Wednesday, December 4, 2019

Cord Cutting - Over The Air TV Requires A Good Antenna and Research

I was talking with a Neighbor in front of a different neighbor's driveway one dog walk before the sunrise and it turns out we're both working to cut the cable TV expenses out.  Broadcast TV since the conversion to Digital is movie quality and stable.  A Major improvement over the bad old days of square TVs and low resolution unstable and foggy pictures.

I dove into this and found some quirks, some challenges, and ended up going with the flow. 
TVFool.com Plot for Zip Code 33305

Basically if you have a "flat screen" TV that is 20 inches or larger, and it is "recent", you already have most of what you need.

There are always "However"s.  That caught me in the end.
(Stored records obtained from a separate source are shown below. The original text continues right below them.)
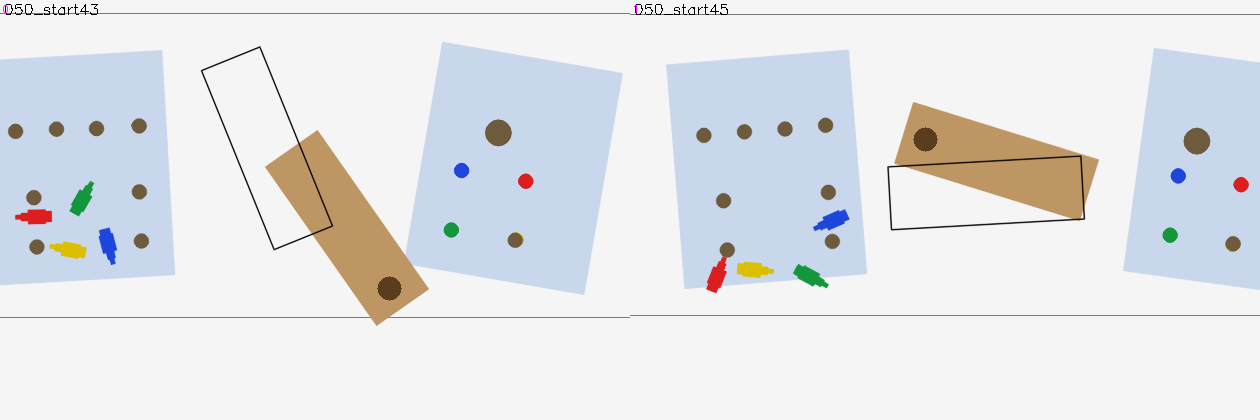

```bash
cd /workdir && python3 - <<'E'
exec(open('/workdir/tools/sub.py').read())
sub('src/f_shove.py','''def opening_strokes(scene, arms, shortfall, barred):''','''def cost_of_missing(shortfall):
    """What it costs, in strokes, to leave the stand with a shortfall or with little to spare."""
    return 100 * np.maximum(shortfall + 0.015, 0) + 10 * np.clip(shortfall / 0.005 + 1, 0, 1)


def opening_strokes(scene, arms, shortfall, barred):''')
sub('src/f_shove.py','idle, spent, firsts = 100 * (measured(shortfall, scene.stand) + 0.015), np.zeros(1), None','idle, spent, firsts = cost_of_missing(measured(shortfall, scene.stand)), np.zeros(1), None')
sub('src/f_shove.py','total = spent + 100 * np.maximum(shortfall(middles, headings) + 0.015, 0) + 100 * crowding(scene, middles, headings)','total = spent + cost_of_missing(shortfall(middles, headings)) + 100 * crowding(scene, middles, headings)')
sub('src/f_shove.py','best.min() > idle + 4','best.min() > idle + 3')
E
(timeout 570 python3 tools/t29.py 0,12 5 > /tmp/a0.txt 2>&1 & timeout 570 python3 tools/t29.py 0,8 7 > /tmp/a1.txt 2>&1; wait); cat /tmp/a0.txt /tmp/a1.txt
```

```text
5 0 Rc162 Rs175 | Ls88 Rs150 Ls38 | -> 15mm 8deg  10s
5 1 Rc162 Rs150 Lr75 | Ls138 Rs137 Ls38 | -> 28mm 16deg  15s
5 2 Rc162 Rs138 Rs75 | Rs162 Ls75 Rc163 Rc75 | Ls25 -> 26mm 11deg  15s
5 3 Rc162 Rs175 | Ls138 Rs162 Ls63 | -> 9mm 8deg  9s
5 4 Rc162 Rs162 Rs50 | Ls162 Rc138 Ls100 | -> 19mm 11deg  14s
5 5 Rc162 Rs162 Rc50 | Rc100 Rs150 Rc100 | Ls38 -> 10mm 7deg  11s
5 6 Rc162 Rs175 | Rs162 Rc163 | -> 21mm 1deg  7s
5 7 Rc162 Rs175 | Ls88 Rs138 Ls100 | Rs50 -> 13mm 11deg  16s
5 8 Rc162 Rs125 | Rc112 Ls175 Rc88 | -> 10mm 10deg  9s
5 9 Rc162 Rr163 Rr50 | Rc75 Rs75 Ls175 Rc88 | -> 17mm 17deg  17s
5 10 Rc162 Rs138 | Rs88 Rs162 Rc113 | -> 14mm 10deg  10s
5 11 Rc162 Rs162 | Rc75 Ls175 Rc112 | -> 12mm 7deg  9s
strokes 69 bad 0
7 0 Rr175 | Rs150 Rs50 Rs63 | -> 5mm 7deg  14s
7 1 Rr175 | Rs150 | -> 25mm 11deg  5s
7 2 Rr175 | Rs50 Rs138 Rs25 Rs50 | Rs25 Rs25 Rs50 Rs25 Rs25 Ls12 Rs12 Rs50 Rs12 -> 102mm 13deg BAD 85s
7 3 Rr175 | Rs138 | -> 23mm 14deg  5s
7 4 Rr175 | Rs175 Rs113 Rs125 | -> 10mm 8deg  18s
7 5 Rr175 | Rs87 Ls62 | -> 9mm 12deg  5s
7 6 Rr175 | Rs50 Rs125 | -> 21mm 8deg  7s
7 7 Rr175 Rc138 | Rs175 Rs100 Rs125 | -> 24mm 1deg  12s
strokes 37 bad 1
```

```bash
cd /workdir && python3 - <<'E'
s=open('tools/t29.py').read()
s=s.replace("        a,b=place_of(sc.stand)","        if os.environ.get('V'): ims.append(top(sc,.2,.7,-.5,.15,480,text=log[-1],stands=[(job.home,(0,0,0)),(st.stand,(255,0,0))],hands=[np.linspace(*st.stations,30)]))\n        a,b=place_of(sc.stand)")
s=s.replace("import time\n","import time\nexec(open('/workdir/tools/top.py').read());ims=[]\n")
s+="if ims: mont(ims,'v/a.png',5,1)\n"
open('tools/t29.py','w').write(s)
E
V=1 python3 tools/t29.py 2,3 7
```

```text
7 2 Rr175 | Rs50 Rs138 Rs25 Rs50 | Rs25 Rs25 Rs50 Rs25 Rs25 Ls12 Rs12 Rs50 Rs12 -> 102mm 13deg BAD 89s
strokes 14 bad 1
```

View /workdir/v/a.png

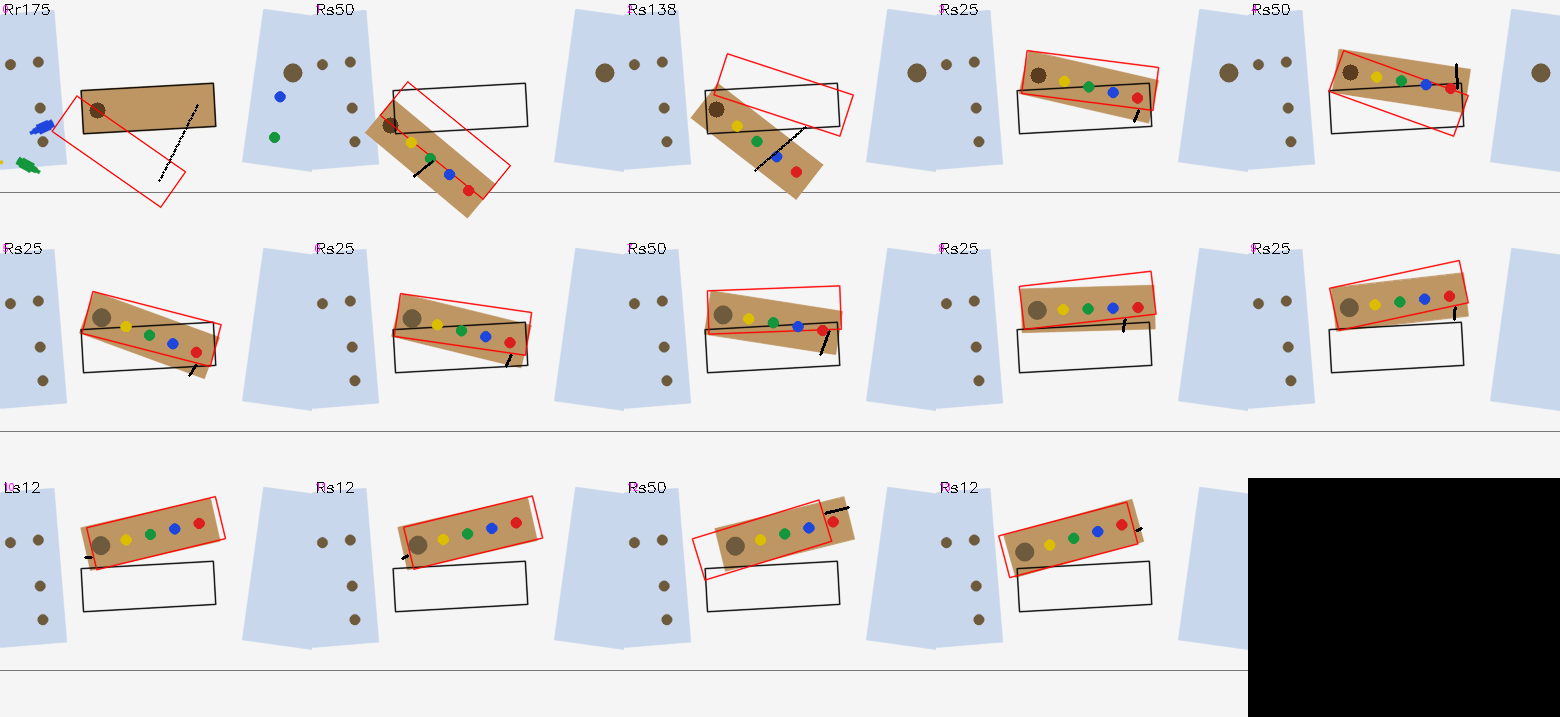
It starts with a TV that has all the hardware I need except an Antenna.

For me, it ends with a geography and geometry lesson.  You just have to research where your transmitters are and if you are shaded by a mountain or a hill, you are stuck.

I even had the antenna, and when I tested it out I got good enough results to try more.  I will keep this simple, and an "Ongoing Discussion" so we can Divide and Conquer.

I had an old square antenna that I got at a computer show, remember those?  It wasn't any big deal but it did have the wires built in and had a handy signal amplifier that actually helped.

Plug that into the back of the TV Set and go into settings and tell it to find all the channels.  I got all the major broadcast networks, including some secondary channels that I actually enjoy.  Old Movies, extra content in Spanish which helps my education efforts, and some things that had me scratching my head dismissively.

Come on, do we really need two copies of everything?  Do we even need "Religious Shouter" TV at all?

The two copies saved me, literally.

Florida is flat as a pancake.  South of the I-4 interstate, it is flatter than Kansas.  There is nothing between me and Titusville High School but some construction and bridges.  That is about 200 miles.

The terrain being that flat is great for Radio and TV since there really isn't anything to stop a signal.

However.

I am sitting between Miami and West Palm Beach.  That means I have both sets of channels split between the two cities.  It isn't on a straight line, so I have choices to make.

I could go with an Omnidirectional antenna since I am only 30 miles to the WFLX West Palm Beach transmitters.  Or I could gang two antennas together and point one there and the other at Miami.

I went Omnidirectional.  It's screwed into a 2x4 in my attic.  I now get Fox 29 in WPB crystal clear, but the closer WSVN in Miami is still fighting me and I won't win that one.

It should have clued me in sooner but I'm stubborn.

I went back to the websites and one of them has access to all the information for the transmitters. 

Here is where the geometry comes in.

WPB is at 350 degrees on the compass.  About 11 o'clock.  30 miles West Northwest.
MIA is west of due south at 203 degrees, about 6:30 o'clock. 14 miles West Southwest.

I couldn't understand why I could get West Palm Beach in Movie Quality when Miami would get blocky and break up if I could get it at all.

It wasn't all Miami channels, looking at the map and the charts it was only the one specific transmitter for me that was unusable. 

On TVFool.com you put in your zip code, or your address, and it will plot on a map where everything is.  There is also long spreadsheet of all of your channels and angles and distances.  That was the proof I needed.

It turns out that when I plot any channels that were out of one specific transmitter, they go
Green Lines Over Downtown FTL from TVFool.com
right through Downtown Fort Lauderdale.  When the transmitters were built "Back In The Day", the dinosaurs roamed the earth in the 1940s, Downtown Fort Lauderdale was just a blip.  Since then there have been high rise apartments, towers of offices, and government buildings built up.  If you look at it from an airplane it forms a wall of buildings that is sprawling east-west along Broward Blvd, east from Andrews.

That's what stopped my signal.  One of those lines that TVFool.com plotted goes right through the Broward County Courthouse that was "recently" built.

It effectively blocks me from watching half of the channels out of Miami.  It's entirely possible that some of the other channels is going through a gap in the buildings.  Some day for a laugh, I'll put my USB TV Stick in the car and drive to the west side and see if I can watch WSVN from the laptop.  I bet I can!

That reminded me of the story of the first Cable TV System where someone stuck an antenna on a mountaintop and ran it down into the valley so that the people there could watch TV.

My mountaintop is Downtown Fort Lauderdale, and I have to be happy with watching West Palm Beach since I am only a little more than two miles North of Downtown.

The moral of this story is that your equipment may be excellent but someone may build a tower between you and your Simpsons reruns.

Since I can't live without The Simpsons, I get my fix out of Channel 29 in West Palm Beach.

We're good.  We get crystal clear tv from there, 30 miles away.  Where when I try to watch Channel 7 or Channel 10, it's impossible.